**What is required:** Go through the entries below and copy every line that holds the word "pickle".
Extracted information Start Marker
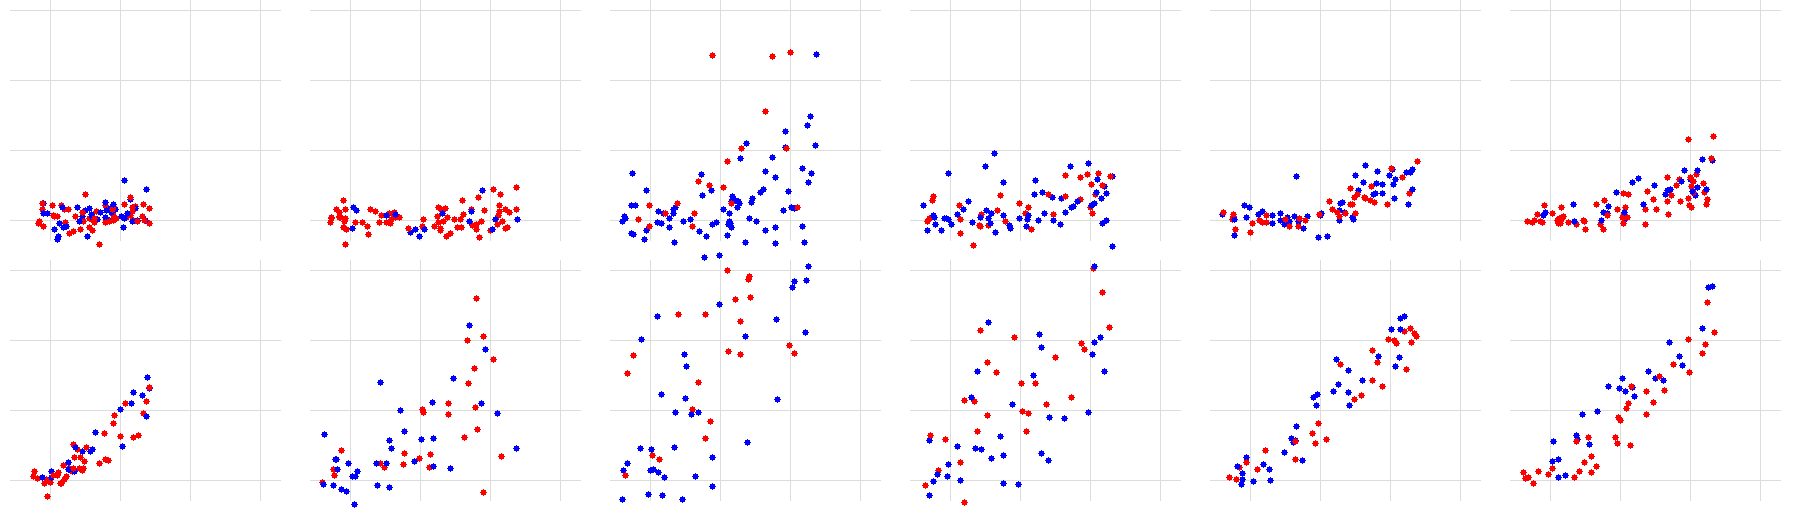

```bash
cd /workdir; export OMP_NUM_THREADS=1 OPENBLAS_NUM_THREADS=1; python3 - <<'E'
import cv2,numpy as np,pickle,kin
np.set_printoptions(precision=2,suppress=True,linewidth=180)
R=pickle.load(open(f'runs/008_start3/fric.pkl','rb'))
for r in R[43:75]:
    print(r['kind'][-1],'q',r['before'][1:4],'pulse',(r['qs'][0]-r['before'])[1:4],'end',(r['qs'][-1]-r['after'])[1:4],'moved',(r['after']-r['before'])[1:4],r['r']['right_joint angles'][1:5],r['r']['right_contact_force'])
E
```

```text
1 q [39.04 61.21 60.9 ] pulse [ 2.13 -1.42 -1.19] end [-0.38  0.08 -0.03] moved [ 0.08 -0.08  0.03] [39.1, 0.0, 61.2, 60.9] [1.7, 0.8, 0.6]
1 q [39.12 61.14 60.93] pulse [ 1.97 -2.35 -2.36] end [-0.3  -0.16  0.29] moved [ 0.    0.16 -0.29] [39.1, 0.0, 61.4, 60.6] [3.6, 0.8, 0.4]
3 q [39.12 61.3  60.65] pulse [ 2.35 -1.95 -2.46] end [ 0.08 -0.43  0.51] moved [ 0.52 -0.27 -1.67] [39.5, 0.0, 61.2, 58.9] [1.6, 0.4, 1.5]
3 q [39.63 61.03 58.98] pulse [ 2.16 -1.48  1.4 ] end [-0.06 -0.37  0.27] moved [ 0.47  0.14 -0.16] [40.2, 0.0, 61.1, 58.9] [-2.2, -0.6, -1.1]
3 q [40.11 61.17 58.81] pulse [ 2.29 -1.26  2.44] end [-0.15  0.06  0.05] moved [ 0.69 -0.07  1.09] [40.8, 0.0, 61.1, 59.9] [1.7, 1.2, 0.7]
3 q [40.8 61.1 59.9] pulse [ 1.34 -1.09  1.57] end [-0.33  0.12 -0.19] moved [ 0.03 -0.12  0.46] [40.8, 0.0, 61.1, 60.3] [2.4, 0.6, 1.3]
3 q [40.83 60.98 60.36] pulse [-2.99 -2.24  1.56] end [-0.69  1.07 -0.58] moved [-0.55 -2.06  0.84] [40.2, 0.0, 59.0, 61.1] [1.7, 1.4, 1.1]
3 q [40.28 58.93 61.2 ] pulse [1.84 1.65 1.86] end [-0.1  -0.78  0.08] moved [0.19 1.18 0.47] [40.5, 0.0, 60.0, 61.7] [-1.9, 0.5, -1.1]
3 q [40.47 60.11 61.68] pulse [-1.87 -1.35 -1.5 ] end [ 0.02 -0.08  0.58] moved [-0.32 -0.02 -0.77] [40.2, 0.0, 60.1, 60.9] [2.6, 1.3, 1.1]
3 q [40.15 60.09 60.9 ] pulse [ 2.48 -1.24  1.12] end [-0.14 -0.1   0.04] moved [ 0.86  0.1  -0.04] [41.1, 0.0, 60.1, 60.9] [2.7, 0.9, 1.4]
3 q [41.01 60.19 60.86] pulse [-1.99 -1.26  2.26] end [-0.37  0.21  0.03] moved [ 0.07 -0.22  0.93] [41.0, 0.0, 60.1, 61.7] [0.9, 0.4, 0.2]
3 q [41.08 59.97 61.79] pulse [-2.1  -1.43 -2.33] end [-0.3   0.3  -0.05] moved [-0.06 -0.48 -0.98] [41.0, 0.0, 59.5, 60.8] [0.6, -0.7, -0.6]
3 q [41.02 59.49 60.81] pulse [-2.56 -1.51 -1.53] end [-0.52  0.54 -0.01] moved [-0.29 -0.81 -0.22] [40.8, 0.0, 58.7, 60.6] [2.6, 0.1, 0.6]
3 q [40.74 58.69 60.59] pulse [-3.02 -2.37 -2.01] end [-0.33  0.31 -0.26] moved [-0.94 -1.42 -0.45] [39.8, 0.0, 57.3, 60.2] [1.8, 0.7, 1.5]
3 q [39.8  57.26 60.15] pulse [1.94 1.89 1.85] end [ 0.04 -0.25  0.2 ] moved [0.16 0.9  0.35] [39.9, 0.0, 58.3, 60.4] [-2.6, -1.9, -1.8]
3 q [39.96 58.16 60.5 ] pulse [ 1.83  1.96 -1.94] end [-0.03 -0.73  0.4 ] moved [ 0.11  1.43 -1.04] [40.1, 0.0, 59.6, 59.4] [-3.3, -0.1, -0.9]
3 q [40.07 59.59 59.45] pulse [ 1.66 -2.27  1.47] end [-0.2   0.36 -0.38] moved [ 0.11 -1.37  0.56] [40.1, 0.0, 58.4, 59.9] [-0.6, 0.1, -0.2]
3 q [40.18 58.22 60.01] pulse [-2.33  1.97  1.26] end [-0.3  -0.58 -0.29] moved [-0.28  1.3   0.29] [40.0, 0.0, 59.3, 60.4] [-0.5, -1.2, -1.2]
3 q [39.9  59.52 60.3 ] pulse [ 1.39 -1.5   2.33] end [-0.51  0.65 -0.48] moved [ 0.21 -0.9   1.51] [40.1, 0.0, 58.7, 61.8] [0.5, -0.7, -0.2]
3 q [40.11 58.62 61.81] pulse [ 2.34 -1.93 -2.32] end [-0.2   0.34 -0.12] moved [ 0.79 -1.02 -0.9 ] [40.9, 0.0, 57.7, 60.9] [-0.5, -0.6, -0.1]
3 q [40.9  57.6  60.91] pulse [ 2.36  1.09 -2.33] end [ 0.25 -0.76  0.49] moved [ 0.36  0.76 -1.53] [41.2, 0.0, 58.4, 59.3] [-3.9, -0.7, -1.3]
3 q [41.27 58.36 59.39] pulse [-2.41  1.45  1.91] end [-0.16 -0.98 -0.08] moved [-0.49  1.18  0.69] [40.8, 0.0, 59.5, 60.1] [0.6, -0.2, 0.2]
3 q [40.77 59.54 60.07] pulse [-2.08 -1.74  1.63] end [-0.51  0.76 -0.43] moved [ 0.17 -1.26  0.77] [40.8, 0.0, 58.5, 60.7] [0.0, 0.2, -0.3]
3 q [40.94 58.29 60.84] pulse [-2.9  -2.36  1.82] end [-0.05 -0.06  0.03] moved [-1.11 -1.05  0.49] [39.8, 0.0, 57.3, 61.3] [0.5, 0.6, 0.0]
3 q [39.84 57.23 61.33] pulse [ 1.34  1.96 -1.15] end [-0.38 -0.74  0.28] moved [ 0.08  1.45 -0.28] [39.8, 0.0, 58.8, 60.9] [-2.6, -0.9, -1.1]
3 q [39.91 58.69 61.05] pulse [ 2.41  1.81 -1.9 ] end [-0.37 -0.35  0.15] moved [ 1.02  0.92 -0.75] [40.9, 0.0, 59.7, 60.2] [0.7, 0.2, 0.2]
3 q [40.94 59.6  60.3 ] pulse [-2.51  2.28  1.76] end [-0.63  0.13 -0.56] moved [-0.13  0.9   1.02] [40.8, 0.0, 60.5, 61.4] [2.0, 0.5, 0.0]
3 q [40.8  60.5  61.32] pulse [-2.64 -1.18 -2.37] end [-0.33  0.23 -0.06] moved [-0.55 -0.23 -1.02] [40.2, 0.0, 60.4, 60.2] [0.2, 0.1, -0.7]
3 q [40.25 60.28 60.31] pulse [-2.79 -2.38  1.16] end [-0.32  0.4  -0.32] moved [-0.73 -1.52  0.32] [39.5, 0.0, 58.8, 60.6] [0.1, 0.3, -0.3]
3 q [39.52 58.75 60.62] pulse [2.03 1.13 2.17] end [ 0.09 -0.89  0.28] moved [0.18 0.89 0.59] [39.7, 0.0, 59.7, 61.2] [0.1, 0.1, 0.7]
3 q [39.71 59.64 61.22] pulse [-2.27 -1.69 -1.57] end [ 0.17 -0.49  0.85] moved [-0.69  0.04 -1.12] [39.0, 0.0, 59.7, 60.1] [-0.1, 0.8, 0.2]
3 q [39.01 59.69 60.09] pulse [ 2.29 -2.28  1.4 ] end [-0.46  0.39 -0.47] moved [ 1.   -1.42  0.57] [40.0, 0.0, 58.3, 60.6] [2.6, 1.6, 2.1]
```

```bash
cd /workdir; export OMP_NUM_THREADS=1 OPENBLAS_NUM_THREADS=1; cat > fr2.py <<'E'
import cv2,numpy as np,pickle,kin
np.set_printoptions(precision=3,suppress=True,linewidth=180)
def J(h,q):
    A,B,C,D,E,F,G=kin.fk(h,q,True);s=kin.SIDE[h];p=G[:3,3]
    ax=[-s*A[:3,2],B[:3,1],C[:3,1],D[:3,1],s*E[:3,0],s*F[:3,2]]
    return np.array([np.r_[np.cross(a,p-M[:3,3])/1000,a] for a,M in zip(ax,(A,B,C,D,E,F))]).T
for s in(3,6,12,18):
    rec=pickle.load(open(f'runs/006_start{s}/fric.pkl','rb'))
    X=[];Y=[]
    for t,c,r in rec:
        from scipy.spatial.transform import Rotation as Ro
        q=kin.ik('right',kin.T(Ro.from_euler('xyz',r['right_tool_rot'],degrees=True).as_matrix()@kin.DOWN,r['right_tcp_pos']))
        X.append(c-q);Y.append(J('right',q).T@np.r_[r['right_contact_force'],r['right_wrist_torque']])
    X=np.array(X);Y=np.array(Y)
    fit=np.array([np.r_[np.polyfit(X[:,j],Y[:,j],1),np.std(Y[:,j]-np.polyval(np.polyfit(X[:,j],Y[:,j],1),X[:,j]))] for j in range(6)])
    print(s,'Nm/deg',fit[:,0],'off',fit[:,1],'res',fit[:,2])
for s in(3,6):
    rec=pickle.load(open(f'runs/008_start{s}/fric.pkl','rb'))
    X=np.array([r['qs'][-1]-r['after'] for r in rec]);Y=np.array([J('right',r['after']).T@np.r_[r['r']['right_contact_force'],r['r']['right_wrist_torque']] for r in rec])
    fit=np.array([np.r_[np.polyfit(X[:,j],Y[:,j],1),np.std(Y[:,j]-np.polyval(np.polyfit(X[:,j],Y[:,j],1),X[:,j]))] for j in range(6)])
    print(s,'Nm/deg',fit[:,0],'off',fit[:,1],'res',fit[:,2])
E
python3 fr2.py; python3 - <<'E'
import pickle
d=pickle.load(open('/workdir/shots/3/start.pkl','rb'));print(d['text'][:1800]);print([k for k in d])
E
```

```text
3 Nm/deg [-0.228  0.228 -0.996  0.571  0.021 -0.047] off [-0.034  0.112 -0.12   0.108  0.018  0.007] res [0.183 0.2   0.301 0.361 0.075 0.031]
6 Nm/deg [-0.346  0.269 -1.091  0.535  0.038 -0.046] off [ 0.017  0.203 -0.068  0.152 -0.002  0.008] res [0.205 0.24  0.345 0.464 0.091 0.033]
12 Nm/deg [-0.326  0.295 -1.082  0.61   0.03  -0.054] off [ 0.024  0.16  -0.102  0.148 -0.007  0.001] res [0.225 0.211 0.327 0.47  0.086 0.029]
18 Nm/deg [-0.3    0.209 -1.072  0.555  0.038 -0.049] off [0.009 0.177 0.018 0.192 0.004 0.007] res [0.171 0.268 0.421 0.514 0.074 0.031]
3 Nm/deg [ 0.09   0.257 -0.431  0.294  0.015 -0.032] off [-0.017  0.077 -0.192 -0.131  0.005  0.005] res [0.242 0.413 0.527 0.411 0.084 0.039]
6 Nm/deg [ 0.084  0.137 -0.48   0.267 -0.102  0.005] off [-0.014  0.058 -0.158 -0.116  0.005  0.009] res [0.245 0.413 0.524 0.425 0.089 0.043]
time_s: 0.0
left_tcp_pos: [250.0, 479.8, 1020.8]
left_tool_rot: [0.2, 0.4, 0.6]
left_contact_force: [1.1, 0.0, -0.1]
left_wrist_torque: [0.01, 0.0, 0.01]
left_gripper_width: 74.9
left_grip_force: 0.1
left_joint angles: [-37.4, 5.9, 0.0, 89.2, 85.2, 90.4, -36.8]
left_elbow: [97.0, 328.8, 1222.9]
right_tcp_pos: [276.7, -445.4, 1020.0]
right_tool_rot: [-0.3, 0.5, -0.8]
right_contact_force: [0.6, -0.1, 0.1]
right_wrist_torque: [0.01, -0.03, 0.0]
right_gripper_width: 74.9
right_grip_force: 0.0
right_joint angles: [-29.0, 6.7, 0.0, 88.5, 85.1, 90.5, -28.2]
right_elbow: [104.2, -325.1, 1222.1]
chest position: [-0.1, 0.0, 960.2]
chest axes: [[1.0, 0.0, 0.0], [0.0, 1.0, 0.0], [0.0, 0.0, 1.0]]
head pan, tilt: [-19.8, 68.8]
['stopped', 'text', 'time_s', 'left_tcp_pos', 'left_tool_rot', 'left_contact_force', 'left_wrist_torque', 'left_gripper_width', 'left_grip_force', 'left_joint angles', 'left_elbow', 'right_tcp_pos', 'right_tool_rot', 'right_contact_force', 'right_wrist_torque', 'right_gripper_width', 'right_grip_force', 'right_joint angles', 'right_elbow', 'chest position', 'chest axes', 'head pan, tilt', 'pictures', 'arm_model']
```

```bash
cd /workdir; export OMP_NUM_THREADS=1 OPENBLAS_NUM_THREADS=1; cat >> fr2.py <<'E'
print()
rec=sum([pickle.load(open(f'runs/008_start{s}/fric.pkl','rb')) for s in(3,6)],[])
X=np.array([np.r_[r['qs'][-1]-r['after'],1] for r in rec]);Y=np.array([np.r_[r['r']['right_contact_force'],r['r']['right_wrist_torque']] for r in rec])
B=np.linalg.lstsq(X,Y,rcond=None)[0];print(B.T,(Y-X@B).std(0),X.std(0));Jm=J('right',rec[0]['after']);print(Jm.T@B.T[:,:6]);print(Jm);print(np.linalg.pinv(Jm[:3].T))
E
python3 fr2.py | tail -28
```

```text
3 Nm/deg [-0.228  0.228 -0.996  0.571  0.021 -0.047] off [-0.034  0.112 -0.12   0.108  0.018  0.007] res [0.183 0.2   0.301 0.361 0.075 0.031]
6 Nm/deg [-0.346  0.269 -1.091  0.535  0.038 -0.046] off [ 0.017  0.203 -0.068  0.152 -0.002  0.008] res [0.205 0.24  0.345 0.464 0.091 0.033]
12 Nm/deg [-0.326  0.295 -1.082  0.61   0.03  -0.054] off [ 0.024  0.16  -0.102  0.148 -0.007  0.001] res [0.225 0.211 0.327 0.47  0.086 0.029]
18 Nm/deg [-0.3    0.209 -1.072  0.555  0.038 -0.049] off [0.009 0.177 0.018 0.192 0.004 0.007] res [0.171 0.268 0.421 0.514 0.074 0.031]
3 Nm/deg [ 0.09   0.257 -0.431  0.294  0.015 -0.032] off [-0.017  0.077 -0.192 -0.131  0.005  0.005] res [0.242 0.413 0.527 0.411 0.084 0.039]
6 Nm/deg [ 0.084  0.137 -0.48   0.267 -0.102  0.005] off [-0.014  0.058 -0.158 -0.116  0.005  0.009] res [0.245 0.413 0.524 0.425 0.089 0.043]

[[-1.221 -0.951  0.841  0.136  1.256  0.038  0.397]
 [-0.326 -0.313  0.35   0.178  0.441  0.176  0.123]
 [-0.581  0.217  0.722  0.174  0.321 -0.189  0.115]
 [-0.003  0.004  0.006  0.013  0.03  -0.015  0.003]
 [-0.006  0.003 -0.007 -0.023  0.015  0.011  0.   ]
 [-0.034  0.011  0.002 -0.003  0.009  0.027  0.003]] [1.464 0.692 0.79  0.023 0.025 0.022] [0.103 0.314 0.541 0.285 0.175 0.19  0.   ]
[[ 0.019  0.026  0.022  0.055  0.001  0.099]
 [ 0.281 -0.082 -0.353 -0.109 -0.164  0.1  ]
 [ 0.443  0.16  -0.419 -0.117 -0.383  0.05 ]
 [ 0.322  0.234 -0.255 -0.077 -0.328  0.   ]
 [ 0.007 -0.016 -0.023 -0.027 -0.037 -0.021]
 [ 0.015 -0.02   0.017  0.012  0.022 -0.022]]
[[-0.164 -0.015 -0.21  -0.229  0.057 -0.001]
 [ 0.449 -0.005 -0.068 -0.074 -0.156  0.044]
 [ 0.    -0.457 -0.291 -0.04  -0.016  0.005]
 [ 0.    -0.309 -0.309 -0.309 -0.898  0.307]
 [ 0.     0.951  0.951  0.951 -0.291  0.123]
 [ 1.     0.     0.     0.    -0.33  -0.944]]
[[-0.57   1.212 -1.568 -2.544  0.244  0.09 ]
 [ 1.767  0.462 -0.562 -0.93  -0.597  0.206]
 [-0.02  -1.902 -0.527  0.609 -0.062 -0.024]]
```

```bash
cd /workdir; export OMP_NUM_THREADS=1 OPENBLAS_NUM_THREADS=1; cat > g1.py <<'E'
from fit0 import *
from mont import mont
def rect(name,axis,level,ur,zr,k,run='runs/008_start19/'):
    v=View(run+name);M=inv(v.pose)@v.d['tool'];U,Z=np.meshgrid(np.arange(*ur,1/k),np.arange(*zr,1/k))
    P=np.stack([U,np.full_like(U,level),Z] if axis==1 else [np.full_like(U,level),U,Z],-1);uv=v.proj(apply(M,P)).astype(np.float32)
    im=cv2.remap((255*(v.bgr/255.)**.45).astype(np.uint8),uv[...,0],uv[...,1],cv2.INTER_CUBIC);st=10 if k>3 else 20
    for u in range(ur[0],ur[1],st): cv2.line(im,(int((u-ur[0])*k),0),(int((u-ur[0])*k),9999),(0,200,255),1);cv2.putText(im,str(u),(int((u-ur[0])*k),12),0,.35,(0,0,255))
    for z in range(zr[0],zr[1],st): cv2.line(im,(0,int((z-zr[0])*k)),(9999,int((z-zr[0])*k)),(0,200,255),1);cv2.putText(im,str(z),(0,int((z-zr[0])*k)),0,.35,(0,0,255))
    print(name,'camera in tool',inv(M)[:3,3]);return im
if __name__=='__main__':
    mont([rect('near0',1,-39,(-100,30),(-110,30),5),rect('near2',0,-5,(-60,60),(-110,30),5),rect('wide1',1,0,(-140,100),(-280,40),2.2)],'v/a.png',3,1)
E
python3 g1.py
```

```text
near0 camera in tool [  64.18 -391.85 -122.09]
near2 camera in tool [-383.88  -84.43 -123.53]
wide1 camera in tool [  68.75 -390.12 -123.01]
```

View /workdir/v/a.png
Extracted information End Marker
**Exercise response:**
import cv2,numpy as np,pickle,kin
R=pickle.load(open(f'runs/008_start3/fric.pkl','rb'))
import cv2,numpy as np,pickle,kin
    rec=pickle.load(open(f'runs/006_start{s}/fric.pkl','rb'))
    rec=pickle.load(open(f'runs/008_start{s}/fric.pkl','rb'))
import pickle
d=pickle.load(open('/workdir/shots/3/start.pkl','rb'));print(d['text'][:1800]);print([k for k in d])
rec=sum([pickle.load(open(f'runs/008_start{s}/fric.pkl','rb')) for s in(3,6)],[])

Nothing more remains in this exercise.